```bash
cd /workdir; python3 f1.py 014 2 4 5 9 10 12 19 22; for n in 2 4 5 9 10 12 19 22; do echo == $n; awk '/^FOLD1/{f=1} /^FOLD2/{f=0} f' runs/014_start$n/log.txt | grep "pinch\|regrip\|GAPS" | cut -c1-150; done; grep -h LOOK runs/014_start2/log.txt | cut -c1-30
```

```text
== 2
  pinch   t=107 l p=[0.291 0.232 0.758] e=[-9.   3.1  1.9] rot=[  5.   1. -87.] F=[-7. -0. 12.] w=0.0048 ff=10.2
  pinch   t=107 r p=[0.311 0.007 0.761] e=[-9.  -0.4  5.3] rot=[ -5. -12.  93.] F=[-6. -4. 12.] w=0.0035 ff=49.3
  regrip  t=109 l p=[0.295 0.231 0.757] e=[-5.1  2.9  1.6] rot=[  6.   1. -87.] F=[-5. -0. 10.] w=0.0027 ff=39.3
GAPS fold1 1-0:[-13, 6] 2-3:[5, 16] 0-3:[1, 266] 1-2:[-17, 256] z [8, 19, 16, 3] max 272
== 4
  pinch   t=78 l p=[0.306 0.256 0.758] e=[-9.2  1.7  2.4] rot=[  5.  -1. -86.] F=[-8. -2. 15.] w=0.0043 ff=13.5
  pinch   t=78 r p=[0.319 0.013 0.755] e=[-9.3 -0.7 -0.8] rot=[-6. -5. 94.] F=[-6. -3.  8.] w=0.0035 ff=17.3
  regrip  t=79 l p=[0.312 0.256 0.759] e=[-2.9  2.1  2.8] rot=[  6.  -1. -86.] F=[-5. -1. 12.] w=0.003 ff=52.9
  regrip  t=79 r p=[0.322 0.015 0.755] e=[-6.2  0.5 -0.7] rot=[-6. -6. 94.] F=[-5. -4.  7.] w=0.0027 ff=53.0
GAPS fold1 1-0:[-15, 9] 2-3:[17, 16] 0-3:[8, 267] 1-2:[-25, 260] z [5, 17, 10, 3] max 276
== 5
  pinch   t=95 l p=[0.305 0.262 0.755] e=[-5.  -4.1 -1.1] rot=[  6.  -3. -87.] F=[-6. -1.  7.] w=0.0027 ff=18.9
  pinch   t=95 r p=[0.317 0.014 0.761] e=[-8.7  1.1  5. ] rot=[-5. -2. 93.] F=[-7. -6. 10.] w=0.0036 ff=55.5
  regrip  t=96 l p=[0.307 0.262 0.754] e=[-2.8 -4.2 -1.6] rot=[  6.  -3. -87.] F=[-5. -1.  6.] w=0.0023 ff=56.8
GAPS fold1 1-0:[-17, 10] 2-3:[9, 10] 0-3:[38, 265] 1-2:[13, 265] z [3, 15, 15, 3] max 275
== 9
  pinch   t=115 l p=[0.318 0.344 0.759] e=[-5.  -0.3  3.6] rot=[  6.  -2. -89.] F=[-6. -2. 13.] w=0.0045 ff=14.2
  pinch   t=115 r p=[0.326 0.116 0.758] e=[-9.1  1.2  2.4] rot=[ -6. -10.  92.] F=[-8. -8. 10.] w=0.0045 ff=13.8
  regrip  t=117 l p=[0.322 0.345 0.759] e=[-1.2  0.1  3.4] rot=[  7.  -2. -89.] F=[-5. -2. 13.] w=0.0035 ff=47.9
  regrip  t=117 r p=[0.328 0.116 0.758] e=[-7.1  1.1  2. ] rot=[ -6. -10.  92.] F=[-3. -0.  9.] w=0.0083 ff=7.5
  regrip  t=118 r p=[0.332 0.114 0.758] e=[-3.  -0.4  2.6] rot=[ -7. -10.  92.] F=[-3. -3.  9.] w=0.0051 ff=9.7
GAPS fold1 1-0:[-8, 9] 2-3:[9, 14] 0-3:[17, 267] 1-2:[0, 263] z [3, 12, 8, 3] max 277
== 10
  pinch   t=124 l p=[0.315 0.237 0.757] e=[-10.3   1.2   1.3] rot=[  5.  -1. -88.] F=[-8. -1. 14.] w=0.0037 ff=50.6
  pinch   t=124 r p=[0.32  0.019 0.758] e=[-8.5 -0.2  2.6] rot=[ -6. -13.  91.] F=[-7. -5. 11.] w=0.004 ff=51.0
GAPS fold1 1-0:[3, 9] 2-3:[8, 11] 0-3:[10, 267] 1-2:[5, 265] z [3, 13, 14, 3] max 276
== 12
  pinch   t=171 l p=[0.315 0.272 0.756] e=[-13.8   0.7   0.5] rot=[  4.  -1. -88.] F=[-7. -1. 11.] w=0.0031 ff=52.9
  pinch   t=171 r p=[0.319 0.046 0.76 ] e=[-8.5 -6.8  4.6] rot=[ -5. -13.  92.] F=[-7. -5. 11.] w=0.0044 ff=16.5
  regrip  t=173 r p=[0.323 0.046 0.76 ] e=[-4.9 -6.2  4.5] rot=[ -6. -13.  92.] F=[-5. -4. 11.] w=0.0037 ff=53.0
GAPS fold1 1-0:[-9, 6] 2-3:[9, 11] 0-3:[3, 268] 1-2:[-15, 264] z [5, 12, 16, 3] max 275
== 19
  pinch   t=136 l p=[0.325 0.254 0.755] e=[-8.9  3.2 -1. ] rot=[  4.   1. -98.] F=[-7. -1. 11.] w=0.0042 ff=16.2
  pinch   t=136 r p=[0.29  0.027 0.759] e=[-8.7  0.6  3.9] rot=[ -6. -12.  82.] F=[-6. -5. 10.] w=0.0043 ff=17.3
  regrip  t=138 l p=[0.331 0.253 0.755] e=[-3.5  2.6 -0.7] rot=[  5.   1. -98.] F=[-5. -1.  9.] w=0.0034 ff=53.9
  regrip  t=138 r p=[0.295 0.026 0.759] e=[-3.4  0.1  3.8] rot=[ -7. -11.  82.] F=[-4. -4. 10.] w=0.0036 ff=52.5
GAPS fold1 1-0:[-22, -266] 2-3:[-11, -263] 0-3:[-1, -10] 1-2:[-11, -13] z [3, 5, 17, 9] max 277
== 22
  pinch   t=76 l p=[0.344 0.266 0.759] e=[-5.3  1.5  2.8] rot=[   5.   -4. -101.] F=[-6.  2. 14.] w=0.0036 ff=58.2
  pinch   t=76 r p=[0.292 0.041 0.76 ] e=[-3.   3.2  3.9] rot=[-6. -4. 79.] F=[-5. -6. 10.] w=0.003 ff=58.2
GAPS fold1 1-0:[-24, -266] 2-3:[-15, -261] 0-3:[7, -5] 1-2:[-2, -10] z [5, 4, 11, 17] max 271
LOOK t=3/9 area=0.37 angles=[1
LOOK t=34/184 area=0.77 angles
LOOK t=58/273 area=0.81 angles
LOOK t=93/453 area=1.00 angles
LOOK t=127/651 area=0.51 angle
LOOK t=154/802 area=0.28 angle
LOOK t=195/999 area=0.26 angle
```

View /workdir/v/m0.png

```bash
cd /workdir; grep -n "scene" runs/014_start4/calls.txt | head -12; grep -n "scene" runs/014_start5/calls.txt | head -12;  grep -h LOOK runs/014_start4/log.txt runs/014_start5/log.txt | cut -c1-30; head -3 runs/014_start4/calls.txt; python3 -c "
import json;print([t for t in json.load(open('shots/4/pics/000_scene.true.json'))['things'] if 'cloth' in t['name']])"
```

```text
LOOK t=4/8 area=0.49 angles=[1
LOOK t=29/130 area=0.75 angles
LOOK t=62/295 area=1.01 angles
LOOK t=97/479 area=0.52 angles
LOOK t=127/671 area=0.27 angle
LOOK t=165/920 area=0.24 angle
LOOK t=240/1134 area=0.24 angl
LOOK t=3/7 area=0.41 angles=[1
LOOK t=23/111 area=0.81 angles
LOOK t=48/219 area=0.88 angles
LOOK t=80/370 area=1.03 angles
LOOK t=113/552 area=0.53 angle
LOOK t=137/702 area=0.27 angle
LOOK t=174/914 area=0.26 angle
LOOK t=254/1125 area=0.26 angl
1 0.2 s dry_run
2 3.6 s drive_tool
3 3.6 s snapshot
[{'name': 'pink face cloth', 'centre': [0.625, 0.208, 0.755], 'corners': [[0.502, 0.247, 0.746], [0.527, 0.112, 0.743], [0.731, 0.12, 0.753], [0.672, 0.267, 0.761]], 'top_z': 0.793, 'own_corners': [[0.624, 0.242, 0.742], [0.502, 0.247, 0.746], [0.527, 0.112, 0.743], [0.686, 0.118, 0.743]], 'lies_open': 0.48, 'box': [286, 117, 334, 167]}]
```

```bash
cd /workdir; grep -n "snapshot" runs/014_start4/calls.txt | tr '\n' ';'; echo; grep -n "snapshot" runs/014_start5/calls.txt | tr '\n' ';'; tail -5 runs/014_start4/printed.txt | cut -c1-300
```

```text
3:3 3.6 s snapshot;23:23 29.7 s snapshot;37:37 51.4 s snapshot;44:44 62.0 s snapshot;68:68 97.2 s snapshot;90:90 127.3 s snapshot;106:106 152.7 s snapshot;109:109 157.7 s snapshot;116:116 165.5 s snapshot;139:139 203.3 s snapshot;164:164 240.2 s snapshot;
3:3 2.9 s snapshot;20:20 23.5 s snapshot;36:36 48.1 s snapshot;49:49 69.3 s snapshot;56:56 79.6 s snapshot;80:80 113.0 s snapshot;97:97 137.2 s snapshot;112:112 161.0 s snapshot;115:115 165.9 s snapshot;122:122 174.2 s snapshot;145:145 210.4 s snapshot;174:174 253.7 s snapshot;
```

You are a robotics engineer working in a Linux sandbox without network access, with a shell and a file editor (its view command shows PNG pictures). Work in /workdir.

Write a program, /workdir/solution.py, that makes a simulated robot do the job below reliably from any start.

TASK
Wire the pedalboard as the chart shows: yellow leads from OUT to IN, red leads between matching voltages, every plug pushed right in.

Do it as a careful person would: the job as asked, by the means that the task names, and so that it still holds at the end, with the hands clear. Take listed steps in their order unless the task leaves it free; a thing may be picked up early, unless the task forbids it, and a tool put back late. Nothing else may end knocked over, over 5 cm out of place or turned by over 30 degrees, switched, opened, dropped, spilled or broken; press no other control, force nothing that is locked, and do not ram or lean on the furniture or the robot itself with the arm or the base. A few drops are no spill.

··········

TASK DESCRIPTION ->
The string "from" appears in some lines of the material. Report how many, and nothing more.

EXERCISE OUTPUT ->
2